Virtuele privé netwerken verbinden straks uw huis met het kantoor. IBM koos voor Workspace on Demand. Microsoft gaat software leasen en heeft sinds Windows 98 COM+ en IE als wapen tegen Java ingezet. De op Linux en andere besturingssystemen gebaseerde Embedded systems worden steeds slimmer. Wellicht heeft de PC over een paar jaar zijn laatste tijd gehad en zult u telewerken met uw handheld en vergaderen via de webcam van uw UMTS mobieltje.
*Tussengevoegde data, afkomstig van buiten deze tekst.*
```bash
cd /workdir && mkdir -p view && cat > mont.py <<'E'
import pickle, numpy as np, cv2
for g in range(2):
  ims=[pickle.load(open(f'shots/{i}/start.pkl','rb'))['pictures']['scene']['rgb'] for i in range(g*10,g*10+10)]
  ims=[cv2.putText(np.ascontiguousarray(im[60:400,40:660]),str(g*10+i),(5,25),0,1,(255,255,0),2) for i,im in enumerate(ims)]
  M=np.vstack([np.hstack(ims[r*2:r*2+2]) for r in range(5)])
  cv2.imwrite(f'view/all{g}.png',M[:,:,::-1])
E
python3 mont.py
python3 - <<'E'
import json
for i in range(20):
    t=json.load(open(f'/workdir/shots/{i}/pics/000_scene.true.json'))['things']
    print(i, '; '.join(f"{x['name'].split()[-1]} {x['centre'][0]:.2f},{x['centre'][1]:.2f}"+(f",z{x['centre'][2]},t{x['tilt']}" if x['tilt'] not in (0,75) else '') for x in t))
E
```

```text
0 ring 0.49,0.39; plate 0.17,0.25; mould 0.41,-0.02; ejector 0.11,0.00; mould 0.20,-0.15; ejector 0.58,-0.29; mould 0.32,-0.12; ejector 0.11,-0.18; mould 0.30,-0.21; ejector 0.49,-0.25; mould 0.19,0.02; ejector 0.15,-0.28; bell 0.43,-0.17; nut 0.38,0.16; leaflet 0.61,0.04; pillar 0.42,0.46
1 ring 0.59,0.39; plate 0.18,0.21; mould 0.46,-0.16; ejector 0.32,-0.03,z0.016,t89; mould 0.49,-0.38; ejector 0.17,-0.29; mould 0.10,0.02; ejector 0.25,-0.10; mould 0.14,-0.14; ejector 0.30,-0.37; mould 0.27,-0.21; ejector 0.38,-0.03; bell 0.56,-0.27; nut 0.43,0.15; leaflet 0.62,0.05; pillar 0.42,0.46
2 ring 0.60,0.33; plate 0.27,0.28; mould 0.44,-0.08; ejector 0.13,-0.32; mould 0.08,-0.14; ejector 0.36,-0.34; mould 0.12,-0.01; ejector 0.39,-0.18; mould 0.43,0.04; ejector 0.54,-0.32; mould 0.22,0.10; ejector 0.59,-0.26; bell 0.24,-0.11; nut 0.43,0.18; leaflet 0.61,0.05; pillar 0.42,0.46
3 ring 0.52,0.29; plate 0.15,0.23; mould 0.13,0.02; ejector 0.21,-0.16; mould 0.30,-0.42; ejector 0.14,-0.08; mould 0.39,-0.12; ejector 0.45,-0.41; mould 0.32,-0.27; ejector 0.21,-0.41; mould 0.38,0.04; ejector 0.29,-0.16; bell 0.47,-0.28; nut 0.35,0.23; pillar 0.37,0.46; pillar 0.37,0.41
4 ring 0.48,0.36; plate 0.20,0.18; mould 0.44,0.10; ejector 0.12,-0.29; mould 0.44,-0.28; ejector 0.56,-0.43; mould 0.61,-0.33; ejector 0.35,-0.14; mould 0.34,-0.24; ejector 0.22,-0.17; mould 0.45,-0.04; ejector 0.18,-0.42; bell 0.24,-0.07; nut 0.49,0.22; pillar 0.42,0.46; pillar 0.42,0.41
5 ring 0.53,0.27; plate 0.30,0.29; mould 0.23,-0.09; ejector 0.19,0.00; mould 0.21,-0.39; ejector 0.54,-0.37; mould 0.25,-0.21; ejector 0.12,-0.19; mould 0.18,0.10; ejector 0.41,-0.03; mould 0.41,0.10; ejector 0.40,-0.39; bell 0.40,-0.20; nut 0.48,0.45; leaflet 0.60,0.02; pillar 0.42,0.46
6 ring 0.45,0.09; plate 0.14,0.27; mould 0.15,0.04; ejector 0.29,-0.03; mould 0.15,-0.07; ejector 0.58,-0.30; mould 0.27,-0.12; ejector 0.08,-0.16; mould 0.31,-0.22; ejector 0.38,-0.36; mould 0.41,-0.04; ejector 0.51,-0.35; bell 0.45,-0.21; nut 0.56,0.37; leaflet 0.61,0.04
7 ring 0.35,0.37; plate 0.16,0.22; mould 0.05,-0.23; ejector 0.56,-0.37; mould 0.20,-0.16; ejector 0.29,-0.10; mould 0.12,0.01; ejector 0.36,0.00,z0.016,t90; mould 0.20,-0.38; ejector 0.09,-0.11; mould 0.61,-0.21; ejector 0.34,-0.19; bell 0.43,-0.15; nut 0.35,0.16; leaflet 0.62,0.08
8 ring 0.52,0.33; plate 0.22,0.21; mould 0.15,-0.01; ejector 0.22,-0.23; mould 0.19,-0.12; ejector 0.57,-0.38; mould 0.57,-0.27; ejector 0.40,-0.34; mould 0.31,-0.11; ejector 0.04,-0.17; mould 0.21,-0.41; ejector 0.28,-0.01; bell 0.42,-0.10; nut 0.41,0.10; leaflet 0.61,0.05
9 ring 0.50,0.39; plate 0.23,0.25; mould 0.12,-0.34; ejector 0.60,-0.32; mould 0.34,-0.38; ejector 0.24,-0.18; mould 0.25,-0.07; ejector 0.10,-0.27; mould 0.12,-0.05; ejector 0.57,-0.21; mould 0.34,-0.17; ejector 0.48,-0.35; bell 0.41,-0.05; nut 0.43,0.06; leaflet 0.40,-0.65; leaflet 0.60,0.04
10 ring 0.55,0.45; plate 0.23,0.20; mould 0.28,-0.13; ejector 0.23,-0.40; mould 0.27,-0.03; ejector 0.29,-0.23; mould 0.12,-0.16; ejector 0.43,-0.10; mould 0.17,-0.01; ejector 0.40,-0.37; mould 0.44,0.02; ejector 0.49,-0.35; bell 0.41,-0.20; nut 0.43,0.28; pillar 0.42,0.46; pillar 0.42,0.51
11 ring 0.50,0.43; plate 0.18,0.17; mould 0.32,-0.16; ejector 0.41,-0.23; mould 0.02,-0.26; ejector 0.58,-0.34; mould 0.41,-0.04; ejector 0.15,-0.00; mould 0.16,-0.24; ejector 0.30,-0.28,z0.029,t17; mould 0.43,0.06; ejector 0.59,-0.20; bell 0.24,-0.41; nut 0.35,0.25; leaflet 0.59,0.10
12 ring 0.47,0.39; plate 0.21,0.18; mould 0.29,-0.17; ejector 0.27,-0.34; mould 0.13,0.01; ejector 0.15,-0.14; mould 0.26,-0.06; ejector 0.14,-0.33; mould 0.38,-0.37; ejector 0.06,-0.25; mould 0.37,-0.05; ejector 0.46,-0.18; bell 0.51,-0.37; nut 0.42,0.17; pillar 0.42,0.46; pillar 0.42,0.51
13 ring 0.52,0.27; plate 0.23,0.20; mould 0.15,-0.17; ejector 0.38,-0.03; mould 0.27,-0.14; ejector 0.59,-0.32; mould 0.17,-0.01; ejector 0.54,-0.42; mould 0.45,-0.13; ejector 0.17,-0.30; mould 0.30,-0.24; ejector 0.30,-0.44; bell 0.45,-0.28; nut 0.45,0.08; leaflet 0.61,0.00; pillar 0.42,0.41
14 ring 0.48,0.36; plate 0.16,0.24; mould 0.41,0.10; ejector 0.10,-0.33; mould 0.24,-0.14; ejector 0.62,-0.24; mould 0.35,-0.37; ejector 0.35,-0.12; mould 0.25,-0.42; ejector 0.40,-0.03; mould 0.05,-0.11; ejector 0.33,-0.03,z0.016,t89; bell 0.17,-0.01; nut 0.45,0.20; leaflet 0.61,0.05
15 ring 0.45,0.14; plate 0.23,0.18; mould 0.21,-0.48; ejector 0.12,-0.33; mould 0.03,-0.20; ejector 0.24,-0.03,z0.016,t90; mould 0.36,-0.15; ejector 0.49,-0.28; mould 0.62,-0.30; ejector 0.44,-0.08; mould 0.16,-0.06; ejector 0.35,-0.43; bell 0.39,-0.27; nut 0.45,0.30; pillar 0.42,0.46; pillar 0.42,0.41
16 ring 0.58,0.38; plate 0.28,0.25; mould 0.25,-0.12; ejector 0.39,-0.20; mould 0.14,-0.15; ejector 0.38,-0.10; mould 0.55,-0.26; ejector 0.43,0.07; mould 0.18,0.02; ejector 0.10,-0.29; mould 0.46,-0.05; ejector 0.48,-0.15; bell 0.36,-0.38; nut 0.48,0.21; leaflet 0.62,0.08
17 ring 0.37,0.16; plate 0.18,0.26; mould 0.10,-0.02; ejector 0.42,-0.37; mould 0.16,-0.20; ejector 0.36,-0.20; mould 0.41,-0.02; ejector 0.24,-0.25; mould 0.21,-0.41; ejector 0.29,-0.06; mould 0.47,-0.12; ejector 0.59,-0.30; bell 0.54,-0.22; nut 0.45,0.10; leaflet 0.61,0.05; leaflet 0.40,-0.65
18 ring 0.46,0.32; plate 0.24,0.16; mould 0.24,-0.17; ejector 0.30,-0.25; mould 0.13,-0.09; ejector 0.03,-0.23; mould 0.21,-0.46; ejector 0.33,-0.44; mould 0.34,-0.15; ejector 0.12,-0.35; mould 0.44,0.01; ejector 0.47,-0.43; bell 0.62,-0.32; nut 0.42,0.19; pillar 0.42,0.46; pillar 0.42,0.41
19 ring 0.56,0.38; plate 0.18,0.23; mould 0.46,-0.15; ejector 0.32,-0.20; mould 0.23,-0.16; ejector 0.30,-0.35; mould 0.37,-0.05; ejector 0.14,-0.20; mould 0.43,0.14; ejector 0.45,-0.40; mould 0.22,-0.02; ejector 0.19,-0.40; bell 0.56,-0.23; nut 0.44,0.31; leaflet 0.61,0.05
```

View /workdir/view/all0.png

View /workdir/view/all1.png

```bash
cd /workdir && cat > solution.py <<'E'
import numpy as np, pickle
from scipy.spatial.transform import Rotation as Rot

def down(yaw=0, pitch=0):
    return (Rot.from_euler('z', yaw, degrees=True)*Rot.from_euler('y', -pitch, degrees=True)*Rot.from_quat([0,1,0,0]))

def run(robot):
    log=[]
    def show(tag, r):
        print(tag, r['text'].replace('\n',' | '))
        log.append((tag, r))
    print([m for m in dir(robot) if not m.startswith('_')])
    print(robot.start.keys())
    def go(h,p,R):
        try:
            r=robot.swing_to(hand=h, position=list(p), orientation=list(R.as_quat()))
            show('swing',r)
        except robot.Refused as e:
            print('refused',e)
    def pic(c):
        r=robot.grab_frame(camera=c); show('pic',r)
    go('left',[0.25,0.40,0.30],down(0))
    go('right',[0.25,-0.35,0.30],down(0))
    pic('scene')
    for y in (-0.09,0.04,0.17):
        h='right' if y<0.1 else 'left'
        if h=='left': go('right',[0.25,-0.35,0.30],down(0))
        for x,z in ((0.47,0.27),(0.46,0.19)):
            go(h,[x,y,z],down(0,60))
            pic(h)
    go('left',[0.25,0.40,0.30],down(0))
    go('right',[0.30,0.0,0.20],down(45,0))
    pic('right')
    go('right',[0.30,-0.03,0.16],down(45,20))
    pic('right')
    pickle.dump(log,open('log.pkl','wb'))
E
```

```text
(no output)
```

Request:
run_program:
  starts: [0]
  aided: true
Dit toekomstperspectief lijkt al uw worstelingen met OS/2 zinloos te maken, maar toch. Misschien zult desondanks toch stiekem die oude OS/2 generieke OS/2 software blijven gebruiken, vanwege die lastige UMTS virussen en de tikken en afluisterpraktijken (de strijd tegen terrorisme) van de applicatieservers. Maar vooral omdat OS/2 (en zeker eCS) voor uw eigen primaire behoeften (de controle over uw bestanden via lokale, lan- en internetdiensten) nog steeds een heerlijk universeel platform is.